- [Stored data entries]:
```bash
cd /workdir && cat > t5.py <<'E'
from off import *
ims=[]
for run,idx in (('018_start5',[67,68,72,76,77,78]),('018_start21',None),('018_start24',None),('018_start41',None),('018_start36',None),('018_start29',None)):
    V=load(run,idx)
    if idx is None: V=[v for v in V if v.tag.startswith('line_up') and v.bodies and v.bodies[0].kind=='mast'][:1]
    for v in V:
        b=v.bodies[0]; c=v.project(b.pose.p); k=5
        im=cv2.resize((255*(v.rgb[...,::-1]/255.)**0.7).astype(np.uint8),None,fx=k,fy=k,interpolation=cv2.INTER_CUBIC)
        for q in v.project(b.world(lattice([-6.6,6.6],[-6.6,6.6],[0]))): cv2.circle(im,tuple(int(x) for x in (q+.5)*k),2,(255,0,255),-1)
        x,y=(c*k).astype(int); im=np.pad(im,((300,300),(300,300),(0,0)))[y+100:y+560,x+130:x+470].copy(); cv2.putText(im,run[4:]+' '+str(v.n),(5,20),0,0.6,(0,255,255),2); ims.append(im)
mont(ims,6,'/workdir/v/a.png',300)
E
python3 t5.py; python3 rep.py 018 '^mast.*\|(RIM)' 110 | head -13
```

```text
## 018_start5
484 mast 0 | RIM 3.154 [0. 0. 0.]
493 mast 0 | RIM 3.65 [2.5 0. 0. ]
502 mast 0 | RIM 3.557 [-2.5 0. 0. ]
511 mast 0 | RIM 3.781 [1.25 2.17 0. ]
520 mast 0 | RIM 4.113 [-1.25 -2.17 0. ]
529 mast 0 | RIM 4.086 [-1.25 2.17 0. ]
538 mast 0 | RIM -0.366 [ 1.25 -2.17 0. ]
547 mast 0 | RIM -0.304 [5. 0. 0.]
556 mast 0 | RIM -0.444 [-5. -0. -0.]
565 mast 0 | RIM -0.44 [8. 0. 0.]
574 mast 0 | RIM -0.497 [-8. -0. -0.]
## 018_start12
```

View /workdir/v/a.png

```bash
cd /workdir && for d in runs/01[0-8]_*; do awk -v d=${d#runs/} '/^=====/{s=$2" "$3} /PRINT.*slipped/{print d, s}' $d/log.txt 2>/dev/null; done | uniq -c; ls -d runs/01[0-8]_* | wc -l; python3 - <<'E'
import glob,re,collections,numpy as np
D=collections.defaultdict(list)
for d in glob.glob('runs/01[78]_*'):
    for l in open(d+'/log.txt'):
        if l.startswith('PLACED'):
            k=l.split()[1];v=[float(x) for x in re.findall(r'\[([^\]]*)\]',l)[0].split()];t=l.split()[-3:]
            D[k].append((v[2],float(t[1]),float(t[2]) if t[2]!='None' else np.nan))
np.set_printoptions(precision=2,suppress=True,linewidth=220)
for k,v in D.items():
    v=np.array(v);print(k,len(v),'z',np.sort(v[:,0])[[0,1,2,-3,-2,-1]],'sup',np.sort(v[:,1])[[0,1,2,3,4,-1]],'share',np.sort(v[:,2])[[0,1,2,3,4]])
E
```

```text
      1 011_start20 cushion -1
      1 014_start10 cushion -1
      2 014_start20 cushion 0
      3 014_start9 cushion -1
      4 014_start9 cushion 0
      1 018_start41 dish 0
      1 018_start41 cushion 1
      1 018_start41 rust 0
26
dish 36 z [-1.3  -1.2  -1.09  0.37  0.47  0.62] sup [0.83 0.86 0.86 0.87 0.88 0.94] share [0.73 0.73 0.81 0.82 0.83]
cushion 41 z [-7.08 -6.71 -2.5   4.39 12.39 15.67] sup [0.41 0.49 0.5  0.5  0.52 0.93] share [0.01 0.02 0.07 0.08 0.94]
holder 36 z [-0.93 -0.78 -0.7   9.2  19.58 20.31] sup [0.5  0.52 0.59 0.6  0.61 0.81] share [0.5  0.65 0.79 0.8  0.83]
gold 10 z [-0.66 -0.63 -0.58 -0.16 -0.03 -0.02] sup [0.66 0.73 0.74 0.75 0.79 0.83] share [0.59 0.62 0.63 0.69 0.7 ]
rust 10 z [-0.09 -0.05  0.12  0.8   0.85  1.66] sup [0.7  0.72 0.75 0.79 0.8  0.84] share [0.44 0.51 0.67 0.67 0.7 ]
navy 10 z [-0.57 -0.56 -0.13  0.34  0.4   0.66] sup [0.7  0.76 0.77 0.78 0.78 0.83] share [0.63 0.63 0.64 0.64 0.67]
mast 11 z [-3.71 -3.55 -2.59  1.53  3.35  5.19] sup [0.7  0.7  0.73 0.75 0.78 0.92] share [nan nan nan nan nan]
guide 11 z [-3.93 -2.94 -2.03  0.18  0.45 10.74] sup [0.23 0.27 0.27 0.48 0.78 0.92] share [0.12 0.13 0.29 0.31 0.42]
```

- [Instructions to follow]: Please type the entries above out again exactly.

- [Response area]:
```bash
cd /workdir && cat > t5.py <<'E'
from off import *
ims=[]
for run,idx in (('018_start5',[67,68,72,76,77,78]),('018_start21',None),('018_start24',None),('018_start41',None),('018_start36',None),('018_start29',None)):
    V=load(run,idx)
    if idx is None: V=[v for v in V if v.tag.startswith('line_up') and v.bodies and v.bodies[0].kind=='mast'][:1]
    for v in V:
        b=v.bodies[0]; c=v.project(b.pose.p); k=5
        im=cv2.resize((255*(v.rgb[...,::-1]/255.)**0.7).astype(np.uint8),None,fx=k,fy=k,interpolation=cv2.INTER_CUBIC)
        for q in v.project(b.world(lattice([-6.6,6.6],[-6.6,6.6],[0]))): cv2.circle(im,tuple(int(x) for x in (q+.5)*k),2,(255,0,255),-1)
        x,y=(c*k).astype(int); im=np.pad(im,((300,300),(300,300),(0,0)))[y+100:y+560,x+130:x+470].copy(); cv2.putText(im,run[4:]+' '+str(v.n),(5,20),0,0.6,(0,255,255),2); ims.append(im)
mont(ims,6,'/workdir/v/a.png',300)
E
python3 t5.py; python3 rep.py 018 '^mast.*\|(RIM)' 110 | head -13
```

```text
## 018_start5
484 mast 0 | RIM 3.154 [0. 0. 0.]
493 mast 0 | RIM 3.65 [2.5 0. 0. ]
502 mast 0 | RIM 3.557 [-2.5 0. 0. ]
511 mast 0 | RIM 3.781 [1.25 2.17 0. ]
520 mast 0 | RIM 4.113 [-1.25 -2.17 0. ]
529 mast 0 | RIM 4.086 [-1.25 2.17 0. ]
538 mast 0 | RIM -0.366 [ 1.25 -2.17 0. ]
547 mast 0 | RIM -0.304 [5. 0. 0.]
556 mast 0 | RIM -0.444 [-5. -0. -0.]
565 mast 0 | RIM -0.44 [8. 0. 0.]
574 mast 0 | RIM -0.497 [-8. -0. -0.]
## 018_start12
```

View /workdir/v/a.png

```bash
cd /workdir && for d in runs/01[0-8]_*; do awk -v d=${d#runs/} '/^=====/{s=$2" "$3} /PRINT.*slipped/{print d, s}' $d/log.txt 2>/dev/null; done | uniq -c; ls -d runs/01[0-8]_* | wc -l; python3 - <<'E'
import glob,re,collections,numpy as np
D=collections.defaultdict(list)
for d in glob.glob('runs/01[78]_*'):
    for l in open(d+'/log.txt'):
        if l.startswith('PLACED'):
            k=l.split()[1];v=[float(x) for x in re.findall(r'\[([^\]]*)\]',l)[0].split()];t=l.split()[-3:]
            D[k].append((v[2],float(t[1]),float(t[2]) if t[2]!='None' else np.nan))
np.set_printoptions(precision=2,suppress=True,linewidth=220)
for k,v in D.items():
    v=np.array(v);print(k,len(v),'z',np.sort(v[:,0])[[0,1,2,-3,-2,-1]],'sup',np.sort(v[:,1])[[0,1,2,3,4,-1]],'share',np.sort(v[:,2])[[0,1,2,3,4]])
E
```

```text
      1 011_start20 cushion -1
      1 014_start10 cushion -1
      2 014_start20 cushion 0
      3 014_start9 cushion -1
      4 014_start9 cushion 0
      1 018_start41 dish 0
      1 018_start41 cushion 1
      1 018_start41 rust 0
26
dish 36 z [-1.3  -1.2  -1.09  0.37  0.47  0.62] sup [0.83 0.86 0.86 0.87 0.88 0.94] share [0.73 0.73 0.81 0.82 0.83]
cushion 41 z [-7.08 -6.71 -2.5   4.39 12.39 15.67] sup [0.41 0.49 0.5  0.5  0.52 0.93] share [0.01 0.02 0.07 0.08 0.94]
holder 36 z [-0.93 -0.78 -0.7   9.2  19.58 20.31] sup [0.5  0.52 0.59 0.6  0.61 0.81] share [0.5  0.65 0.79 0.8  0.83]
gold 10 z [-0.66 -0.63 -0.58 -0.16 -0.03 -0.02] sup [0.66 0.73 0.74 0.75 0.79 0.83] share [0.59 0.62 0.63 0.69 0.7 ]
rust 10 z [-0.09 -0.05  0.12  0.8   0.85  1.66] sup [0.7  0.72 0.75 0.79 0.8  0.84] share [0.44 0.51 0.67 0.67 0.7 ]
navy 10 z [-0.57 -0.56 -0.13  0.34  0.4   0.66] sup [0.7  0.76 0.77 0.78 0.78 0.83] share [0.63 0.63 0.64 0.64 0.67]
mast 11 z [-3.71 -3.55 -2.59  1.53  3.35  5.19] sup [0.7  0.7  0.73 0.75 0.78 0.92] share [nan nan nan nan nan]
guide 11 z [-3.93 -2.94 -2.03  0.18  0.45 10.74] sup [0.23 0.27 0.27 0.48 0.78 0.92] share [0.12 0.13 0.29 0.31 0.42]
```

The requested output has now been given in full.